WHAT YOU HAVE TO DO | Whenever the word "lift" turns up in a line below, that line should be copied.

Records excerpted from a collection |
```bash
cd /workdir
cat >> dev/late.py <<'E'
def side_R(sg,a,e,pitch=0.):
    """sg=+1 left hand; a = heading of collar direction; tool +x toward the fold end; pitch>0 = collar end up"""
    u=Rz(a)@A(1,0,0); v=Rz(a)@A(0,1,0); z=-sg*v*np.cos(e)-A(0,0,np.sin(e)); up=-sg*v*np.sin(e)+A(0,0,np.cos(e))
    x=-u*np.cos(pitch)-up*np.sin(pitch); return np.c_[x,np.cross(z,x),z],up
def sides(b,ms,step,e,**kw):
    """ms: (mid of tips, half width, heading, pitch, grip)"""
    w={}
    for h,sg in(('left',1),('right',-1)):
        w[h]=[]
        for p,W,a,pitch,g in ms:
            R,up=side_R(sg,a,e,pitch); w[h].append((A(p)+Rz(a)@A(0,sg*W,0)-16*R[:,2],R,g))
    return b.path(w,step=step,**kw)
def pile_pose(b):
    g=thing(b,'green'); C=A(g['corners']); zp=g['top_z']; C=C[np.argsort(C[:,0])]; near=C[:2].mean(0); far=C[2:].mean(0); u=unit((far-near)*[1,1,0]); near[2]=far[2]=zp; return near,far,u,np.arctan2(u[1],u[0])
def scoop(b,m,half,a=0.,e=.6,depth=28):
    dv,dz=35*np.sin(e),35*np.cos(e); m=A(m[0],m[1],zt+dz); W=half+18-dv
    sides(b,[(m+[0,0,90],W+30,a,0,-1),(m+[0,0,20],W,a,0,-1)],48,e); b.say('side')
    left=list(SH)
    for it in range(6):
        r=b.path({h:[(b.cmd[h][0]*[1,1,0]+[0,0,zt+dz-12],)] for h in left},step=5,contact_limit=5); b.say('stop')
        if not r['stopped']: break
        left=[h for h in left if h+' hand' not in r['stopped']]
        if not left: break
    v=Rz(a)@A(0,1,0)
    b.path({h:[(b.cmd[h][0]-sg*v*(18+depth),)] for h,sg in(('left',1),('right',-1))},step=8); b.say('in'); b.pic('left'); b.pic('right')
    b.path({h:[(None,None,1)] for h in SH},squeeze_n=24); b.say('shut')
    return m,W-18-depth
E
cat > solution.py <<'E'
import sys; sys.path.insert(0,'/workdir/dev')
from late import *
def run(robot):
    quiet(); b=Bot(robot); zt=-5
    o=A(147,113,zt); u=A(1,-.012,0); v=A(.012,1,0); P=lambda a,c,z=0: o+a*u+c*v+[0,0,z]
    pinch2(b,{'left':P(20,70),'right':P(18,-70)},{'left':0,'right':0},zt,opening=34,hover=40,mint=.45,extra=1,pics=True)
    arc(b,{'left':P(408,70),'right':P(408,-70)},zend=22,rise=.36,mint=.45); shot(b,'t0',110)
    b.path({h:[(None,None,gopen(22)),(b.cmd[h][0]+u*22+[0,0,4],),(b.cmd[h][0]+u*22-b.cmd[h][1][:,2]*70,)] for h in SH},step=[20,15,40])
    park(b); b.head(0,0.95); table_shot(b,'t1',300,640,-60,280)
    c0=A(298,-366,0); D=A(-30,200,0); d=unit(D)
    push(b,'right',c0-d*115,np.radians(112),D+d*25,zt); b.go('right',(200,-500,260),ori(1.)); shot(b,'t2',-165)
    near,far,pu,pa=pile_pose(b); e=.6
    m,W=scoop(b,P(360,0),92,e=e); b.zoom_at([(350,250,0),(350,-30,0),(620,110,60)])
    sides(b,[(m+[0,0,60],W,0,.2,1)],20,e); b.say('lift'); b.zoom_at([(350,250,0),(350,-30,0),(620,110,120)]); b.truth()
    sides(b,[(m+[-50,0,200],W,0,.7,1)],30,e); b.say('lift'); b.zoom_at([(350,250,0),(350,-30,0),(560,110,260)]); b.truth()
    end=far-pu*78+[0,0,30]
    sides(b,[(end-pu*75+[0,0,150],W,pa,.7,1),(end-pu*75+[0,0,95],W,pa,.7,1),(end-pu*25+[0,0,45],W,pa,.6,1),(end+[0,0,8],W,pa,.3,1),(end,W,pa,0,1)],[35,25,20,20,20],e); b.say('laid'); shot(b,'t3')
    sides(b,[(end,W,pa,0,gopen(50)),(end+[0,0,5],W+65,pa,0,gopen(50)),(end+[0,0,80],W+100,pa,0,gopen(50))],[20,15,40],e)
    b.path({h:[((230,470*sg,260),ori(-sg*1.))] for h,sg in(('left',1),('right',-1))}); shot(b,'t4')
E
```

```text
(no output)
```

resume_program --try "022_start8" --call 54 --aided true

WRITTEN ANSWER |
    sides(b,[(m+[0,0,60],W,0,.2,1)],20,e); b.say('lift'); b.zoom_at([(350,250,0),(350,-30,0),(620,110,120)]); b.truth()
    sides(b,[(m+[-50,0,200],W,0,.7,1)],30,e); b.say('lift'); b.zoom_at([(350,250,0),(350,-30,0),(560,110,260)]); b.truth()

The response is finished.